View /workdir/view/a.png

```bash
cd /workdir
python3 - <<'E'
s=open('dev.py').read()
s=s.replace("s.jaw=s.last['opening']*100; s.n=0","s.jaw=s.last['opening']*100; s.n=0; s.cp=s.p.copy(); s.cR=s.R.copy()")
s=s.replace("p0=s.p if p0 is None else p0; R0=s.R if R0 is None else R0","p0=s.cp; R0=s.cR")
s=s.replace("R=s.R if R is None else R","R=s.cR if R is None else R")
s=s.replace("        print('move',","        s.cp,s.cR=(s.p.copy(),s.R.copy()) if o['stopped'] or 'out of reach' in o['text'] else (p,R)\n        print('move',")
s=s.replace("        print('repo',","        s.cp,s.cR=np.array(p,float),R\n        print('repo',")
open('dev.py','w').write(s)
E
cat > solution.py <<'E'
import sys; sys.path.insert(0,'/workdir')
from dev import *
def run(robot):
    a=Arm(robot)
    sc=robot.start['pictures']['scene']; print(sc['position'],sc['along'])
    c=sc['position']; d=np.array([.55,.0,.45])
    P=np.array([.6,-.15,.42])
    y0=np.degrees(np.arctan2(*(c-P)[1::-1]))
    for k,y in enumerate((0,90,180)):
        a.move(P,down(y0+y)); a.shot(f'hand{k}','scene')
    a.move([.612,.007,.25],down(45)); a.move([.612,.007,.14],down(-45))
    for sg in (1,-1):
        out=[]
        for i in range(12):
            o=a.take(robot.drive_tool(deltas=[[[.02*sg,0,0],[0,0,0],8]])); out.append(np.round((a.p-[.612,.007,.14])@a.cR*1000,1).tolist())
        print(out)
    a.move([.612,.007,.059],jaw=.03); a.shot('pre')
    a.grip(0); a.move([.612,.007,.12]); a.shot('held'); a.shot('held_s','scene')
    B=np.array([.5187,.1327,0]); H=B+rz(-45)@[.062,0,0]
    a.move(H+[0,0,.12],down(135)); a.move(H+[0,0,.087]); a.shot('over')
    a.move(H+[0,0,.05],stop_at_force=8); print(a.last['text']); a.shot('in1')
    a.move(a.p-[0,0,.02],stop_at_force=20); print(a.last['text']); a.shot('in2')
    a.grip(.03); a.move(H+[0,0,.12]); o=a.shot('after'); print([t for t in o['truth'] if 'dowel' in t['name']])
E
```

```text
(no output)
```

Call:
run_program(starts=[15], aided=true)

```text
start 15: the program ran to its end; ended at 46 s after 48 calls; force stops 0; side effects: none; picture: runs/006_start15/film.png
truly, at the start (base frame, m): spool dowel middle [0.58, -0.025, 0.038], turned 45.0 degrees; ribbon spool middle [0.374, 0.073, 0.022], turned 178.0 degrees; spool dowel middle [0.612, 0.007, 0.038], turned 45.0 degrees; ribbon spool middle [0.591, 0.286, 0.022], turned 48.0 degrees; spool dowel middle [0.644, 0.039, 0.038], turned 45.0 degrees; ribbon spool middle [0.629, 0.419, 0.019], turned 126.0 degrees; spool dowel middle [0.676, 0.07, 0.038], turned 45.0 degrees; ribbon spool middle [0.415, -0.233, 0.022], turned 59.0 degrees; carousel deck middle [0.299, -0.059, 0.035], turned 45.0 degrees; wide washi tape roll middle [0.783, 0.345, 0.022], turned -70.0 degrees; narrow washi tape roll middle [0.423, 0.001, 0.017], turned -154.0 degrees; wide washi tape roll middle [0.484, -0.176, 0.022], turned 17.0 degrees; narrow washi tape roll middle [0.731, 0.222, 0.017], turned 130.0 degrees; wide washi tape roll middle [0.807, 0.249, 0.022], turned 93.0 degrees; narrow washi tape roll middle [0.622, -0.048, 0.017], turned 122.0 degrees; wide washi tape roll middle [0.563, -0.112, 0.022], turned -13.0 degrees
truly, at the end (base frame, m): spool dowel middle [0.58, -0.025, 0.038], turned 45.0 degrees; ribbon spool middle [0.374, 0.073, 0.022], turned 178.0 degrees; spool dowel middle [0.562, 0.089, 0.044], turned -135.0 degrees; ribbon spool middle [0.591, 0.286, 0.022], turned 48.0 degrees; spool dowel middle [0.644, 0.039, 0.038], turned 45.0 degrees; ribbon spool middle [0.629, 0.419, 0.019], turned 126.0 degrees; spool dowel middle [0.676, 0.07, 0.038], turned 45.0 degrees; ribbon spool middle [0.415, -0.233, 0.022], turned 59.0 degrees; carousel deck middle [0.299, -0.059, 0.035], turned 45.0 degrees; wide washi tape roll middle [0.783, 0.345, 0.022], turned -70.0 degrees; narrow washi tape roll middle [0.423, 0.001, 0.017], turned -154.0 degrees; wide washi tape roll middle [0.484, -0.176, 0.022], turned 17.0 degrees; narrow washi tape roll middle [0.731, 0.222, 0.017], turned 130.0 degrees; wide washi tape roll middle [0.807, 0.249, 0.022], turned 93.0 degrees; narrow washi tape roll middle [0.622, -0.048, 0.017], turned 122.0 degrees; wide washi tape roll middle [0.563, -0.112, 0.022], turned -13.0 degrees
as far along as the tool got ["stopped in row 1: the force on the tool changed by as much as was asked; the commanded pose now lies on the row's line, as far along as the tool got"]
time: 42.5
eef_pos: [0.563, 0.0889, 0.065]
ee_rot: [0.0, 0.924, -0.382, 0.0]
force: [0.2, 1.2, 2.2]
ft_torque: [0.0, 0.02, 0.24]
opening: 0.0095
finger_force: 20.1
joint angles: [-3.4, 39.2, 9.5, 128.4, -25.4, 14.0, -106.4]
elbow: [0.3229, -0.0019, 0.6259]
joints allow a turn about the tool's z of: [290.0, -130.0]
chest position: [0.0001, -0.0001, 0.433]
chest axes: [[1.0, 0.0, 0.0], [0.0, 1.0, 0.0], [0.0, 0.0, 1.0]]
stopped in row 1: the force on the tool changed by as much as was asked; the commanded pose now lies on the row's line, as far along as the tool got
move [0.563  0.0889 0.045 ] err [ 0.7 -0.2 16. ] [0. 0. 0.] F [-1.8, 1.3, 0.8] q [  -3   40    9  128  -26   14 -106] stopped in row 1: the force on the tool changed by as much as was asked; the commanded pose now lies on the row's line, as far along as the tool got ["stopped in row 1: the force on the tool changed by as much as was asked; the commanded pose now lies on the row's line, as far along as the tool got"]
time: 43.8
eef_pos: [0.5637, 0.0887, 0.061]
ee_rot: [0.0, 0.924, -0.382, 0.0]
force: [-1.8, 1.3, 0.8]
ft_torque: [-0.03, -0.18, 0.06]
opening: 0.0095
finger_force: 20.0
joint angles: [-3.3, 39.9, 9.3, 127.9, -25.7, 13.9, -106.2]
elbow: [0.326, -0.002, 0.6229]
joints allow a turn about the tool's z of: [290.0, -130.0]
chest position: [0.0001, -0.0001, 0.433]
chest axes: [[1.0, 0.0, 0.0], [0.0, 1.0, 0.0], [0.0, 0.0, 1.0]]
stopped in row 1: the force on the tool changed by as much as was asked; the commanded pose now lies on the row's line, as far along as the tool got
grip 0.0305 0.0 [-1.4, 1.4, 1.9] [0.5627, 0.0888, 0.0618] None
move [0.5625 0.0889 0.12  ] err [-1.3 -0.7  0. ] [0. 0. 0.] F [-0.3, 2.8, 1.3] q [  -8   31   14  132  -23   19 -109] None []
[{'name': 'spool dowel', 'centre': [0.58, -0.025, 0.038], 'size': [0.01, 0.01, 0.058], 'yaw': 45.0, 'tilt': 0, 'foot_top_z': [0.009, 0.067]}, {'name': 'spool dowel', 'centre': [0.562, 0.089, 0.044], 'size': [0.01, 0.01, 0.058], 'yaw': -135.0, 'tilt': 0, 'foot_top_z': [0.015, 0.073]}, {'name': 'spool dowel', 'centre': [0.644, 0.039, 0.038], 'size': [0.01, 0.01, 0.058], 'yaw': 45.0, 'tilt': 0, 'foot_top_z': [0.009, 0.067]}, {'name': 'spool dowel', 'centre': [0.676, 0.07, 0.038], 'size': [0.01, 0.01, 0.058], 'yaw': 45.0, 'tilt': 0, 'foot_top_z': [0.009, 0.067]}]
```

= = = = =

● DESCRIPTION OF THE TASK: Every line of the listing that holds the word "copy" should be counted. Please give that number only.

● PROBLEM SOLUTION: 2